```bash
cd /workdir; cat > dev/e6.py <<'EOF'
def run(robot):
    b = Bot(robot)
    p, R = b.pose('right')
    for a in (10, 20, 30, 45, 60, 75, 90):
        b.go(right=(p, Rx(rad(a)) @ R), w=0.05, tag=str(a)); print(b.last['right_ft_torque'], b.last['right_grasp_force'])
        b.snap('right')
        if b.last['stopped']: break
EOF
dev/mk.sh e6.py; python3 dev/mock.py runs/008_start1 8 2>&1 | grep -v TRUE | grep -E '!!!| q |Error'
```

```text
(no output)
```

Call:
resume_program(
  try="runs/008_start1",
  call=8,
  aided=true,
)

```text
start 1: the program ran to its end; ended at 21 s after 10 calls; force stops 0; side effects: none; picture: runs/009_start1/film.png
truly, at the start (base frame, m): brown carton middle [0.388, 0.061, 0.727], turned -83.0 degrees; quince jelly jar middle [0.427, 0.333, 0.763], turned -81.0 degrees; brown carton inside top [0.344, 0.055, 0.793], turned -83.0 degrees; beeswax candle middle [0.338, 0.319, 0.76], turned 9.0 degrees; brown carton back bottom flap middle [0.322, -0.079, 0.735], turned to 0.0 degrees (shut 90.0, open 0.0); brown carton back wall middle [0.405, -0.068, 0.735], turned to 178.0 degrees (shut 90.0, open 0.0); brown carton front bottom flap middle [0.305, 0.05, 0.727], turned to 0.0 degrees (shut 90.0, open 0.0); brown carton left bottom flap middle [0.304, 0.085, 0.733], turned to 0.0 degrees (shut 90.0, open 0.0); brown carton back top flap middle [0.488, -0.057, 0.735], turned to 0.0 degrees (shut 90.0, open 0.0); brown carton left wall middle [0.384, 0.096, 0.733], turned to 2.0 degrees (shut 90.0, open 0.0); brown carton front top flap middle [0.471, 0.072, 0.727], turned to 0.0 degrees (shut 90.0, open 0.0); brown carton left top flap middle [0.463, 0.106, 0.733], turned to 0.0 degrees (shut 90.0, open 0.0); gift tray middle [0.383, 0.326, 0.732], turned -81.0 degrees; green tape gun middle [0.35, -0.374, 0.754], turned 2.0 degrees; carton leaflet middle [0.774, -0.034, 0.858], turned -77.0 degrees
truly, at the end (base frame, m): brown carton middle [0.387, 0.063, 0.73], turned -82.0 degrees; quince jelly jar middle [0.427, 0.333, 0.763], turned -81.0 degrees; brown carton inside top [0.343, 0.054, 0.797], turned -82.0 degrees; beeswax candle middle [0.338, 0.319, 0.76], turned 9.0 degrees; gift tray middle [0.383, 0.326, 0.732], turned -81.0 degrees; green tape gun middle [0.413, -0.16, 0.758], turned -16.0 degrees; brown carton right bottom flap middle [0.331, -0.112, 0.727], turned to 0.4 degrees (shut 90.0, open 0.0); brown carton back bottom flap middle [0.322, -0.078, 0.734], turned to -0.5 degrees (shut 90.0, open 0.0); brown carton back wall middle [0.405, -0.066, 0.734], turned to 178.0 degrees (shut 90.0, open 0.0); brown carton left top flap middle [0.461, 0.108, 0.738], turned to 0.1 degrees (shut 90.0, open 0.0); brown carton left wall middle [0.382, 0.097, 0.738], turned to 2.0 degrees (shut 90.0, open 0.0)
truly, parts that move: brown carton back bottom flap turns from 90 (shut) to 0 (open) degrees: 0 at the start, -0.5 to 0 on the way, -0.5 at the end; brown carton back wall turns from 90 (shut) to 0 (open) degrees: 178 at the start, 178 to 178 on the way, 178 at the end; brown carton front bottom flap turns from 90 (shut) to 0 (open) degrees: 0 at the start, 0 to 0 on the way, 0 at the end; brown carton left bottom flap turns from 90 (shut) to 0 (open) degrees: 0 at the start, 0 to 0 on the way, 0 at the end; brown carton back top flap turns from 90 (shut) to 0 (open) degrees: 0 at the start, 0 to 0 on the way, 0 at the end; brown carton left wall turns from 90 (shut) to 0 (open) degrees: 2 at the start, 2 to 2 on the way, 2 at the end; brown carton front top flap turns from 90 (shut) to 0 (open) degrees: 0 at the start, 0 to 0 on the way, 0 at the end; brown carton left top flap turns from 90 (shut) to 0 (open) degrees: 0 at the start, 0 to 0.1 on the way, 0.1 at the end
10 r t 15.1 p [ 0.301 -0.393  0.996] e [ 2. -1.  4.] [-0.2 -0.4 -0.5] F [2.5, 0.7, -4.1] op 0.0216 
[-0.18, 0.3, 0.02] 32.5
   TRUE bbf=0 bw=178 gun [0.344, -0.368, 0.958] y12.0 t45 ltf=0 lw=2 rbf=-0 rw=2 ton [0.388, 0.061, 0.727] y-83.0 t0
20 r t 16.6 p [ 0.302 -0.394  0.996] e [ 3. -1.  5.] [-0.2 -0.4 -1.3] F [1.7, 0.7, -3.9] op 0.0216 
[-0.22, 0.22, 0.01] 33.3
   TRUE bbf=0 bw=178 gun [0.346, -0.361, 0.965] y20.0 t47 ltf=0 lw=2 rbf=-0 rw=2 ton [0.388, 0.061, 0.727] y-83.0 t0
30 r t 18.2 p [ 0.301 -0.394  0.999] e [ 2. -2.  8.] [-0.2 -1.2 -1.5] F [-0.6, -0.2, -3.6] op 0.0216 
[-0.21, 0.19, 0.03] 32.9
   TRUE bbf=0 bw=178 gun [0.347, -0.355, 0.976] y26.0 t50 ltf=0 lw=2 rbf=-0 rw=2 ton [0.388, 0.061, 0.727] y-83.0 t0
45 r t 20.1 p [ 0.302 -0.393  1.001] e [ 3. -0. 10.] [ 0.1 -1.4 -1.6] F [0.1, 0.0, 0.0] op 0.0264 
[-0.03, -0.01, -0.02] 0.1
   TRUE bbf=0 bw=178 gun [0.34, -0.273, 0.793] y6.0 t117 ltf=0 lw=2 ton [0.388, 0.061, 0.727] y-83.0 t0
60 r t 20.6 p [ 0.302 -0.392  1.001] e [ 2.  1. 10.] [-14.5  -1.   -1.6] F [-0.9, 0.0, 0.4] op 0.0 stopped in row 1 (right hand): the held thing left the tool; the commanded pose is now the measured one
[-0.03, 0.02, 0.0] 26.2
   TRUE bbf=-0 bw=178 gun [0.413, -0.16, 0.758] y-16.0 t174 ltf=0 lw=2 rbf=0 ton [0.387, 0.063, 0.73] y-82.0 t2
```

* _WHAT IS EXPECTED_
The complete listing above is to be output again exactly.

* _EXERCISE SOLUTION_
```bash
cd /workdir; cat > dev/e6.py <<'EOF'
def run(robot):
    b = Bot(robot)
    p, R = b.pose('right')
    for a in (10, 20, 30, 45, 60, 75, 90):
        b.go(right=(p, Rx(rad(a)) @ R), w=0.05, tag=str(a)); print(b.last['right_ft_torque'], b.last['right_grasp_force'])
        b.snap('right')
        if b.last['stopped']: break
EOF
dev/mk.sh e6.py; python3 dev/mock.py runs/008_start1 8 2>&1 | grep -v TRUE | grep -E '!!!| q |Error'
```

```text
(no output)
```

Call:
resume_program(
  try="runs/008_start1",
  call=8,
  aided=true,
)

```text
start 1: the program ran to its end; ended at 21 s after 10 calls; force stops 0; side effects: none; picture: runs/009_start1/film.png
truly, at the start (base frame, m): brown carton middle [0.388, 0.061, 0.727], turned -83.0 degrees; quince jelly jar middle [0.427, 0.333, 0.763], turned -81.0 degrees; brown carton inside top [0.344, 0.055, 0.793], turned -83.0 degrees; beeswax candle middle [0.338, 0.319, 0.76], turned 9.0 degrees; brown carton back bottom flap middle [0.322, -0.079, 0.735], turned to 0.0 degrees (shut 90.0, open 0.0); brown carton back wall middle [0.405, -0.068, 0.735], turned to 178.0 degrees (shut 90.0, open 0.0); brown carton front bottom flap middle [0.305, 0.05, 0.727], turned to 0.0 degrees (shut 90.0, open 0.0); brown carton left bottom flap middle [0.304, 0.085, 0.733], turned to 0.0 degrees (shut 90.0, open 0.0); brown carton back top flap middle [0.488, -0.057, 0.735], turned to 0.0 degrees (shut 90.0, open 0.0); brown carton left wall middle [0.384, 0.096, 0.733], turned to 2.0 degrees (shut 90.0, open 0.0); brown carton front top flap middle [0.471, 0.072, 0.727], turned to 0.0 degrees (shut 90.0, open 0.0); brown carton left top flap middle [0.463, 0.106, 0.733], turned to 0.0 degrees (shut 90.0, open 0.0); gift tray middle [0.383, 0.326, 0.732], turned -81.0 degrees; green tape gun middle [0.35, -0.374, 0.754], turned 2.0 degrees; carton leaflet middle [0.774, -0.034, 0.858], turned -77.0 degrees
truly, at the end (base frame, m): brown carton middle [0.387, 0.063, 0.73], turned -82.0 degrees; quince jelly jar middle [0.427, 0.333, 0.763], turned -81.0 degrees; brown carton inside top [0.343, 0.054, 0.797], turned -82.0 degrees; beeswax candle middle [0.338, 0.319, 0.76], turned 9.0 degrees; gift tray middle [0.383, 0.326, 0.732], turned -81.0 degrees; green tape gun middle [0.413, -0.16, 0.758], turned -16.0 degrees; brown carton right bottom flap middle [0.331, -0.112, 0.727], turned to 0.4 degrees (shut 90.0, open 0.0); brown carton back bottom flap middle [0.322, -0.078, 0.734], turned to -0.5 degrees (shut 90.0, open 0.0); brown carton back wall middle [0.405, -0.066, 0.734], turned to 178.0 degrees (shut 90.0, open 0.0); brown carton left top flap middle [0.461, 0.108, 0.738], turned to 0.1 degrees (shut 90.0, open 0.0); brown carton left wall middle [0.382, 0.097, 0.738], turned to 2.0 degrees (shut 90.0, open 0.0)
truly, parts that move: brown carton back bottom flap turns from 90 (shut) to 0 (open) degrees: 0 at the start, -0.5 to 0 on the way, -0.5 at the end; brown carton back wall turns from 90 (shut) to 0 (open) degrees: 178 at the start, 178 to 178 on the way, 178 at the end; brown carton front bottom flap turns from 90 (shut) to 0 (open) degrees: 0 at the start, 0 to 0 on the way, 0 at the end; brown carton left bottom flap turns from 90 (shut) to 0 (open) degrees: 0 at the start, 0 to 0 on the way, 0 at the end; brown carton back top flap turns from 90 (shut) to 0 (open) degrees: 0 at the start, 0 to 0 on the way, 0 at the end; brown carton left wall turns from 90 (shut) to 0 (open) degrees: 2 at the start, 2 to 2 on the way, 2 at the end; brown carton front top flap turns from 90 (shut) to 0 (open) degrees: 0 at the start, 0 to 0 on the way, 0 at the end; brown carton left top flap turns from 90 (shut) to 0 (open) degrees: 0 at the start, 0 to 0.1 on the way, 0.1 at the end
10 r t 15.1 p [ 0.301 -0.393  0.996] e [ 2. -1.  4.] [-0.2 -0.4 -0.5] F [2.5, 0.7, -4.1] op 0.0216 
[-0.18, 0.3, 0.02] 32.5
   TRUE bbf=0 bw=178 gun [0.344, -0.368, 0.958] y12.0 t45 ltf=0 lw=2 rbf=-0 rw=2 ton [0.388, 0.061, 0.727] y-83.0 t0
20 r t 16.6 p [ 0.302 -0.394  0.996] e [ 3. -1.  5.] [-0.2 -0.4 -1.3] F [1.7, 0.7, -3.9] op 0.0216 
[-0.22, 0.22, 0.01] 33.3
   TRUE bbf=0 bw=178 gun [0.346, -0.361, 0.965] y20.0 t47 ltf=0 lw=2 rbf=-0 rw=2 ton [0.388, 0.061, 0.727] y-83.0 t0
30 r t 18.2 p [ 0.301 -0.394  0.999] e [ 2. -2.  8.] [-0.2 -1.2 -1.5] F [-0.6, -0.2, -3.6] op 0.0216 
[-0.21, 0.19, 0.03] 32.9
   TRUE bbf=0 bw=178 gun [0.347, -0.355, 0.976] y26.0 t50 ltf=0 lw=2 rbf=-0 rw=2 ton [0.388, 0.061, 0.727] y-83.0 t0
45 r t 20.1 p [ 0.302 -0.393  1.001] e [ 3. -0. 10.] [ 0.1 -1.4 -1.6] F [0.1, 0.0, 0.0] op 0.0264 
[-0.03, -0.01, -0.02] 0.1
   TRUE bbf=0 bw=178 gun [0.34, -0.273, 0.793] y6.0 t117 ltf=0 lw=2 ton [0.388, 0.061, 0.727] y-83.0 t0
60 r t 20.6 p [ 0.302 -0.392  1.001] e [ 2.  1. 10.] [-14.5  -1.   -1.6] F [-0.9, 0.0, 0.4] op 0.0 stopped in row 1 (right hand): the held thing left the tool; the commanded pose is now the measured one
[-0.03, 0.02, 0.0] 26.2
   TRUE bbf=-0 bw=178 gun [0.413, -0.16, 0.758] y-16.0 t174 ltf=0 lw=2 rbf=0 ton [0.387, 0.063, 0.73] y-82.0 t2
```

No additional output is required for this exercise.